同一时期,碎铁者马不停蹄,终于赶到了神理城。
这是距今两百年前,时任教宗得到了神意的启示后,在一座地下城周围兴建起来的都市,对神殿来说具有仅次于圣教城的地位。
城外有好些工人正在开辟空地、运送木材。碎铁者下马来,朝其中一人问道:“你们在做什么?”
“准备搭临时窝棚呀!听说圣教城那有好多难民正往这来呢。”
那工人一看碎铁者的模样:虽然牵着匹马,但衣衫褴褛灰头土脸,还一身伤痕,马上恍然大悟。
“啊呀小子!你该不会就是圣教城逃难来的?我艹圣教城到底出啥事了?”
马上又有几个工人凑过来,七嘴八舌问道:“孩子,你咋就一个人?”“难民到底有多少哇!”“教宗陛下到底是否安好?”
听见有人询问教宗陛下的安危,碎铁者顿时心惊:难道教宗陛下没有来到神理城?
但转念一想,他觉得不对。神殿现在并不清楚帝国要做到何种地步,为了确保安全,教宗陛下肯定不能公开露面,否则下一个遭受袭击的说不定就是神理城。
碎铁者说:“教宗陛下有双神加护,不会有事,难民…也许有数万吧。”
“数数数数万?!”工人们全都惊呆了。
“妈呀!我回头得赶紧找铁匠,弄些铁条把窗户封上!”
“我们搁这搭的窝棚不可能够用啊…”
“但愿不会带来瘟疫,真艹了,得赶紧备一点草药。
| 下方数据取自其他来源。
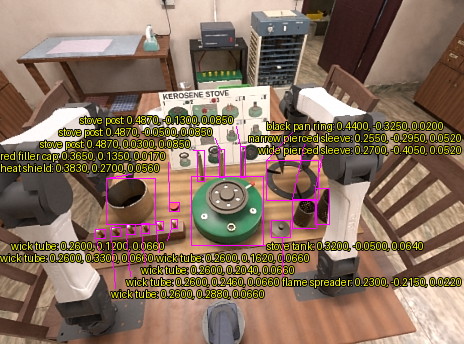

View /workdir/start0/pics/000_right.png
”
碎铁者有点后悔自己脱口而出的数字,尴尬道:“不要惊慌!大家都是双神的子民,互相帮助,苦难一定会过去的!”
工人们闻言有的摇头有的耸肩,一人说:“孩子,你讲得没错,但那可是数万张要吃饭要喝水的嘴,还得穿衣裳吧,给人逼急了双神的子民也是要为非作歹的…”
“这里出什么事了?”
卫兵注意到情况,有两个走了过来,警惕地审视着碎铁者。往他们后面一看,神理城的城防显然是有提升的。
工人们纷纷散开,碎铁者往喉咙里灌了水壶里最后一口水,说:“…我是圣座下的高级武官,必须赶紧拜见神理城大主教。”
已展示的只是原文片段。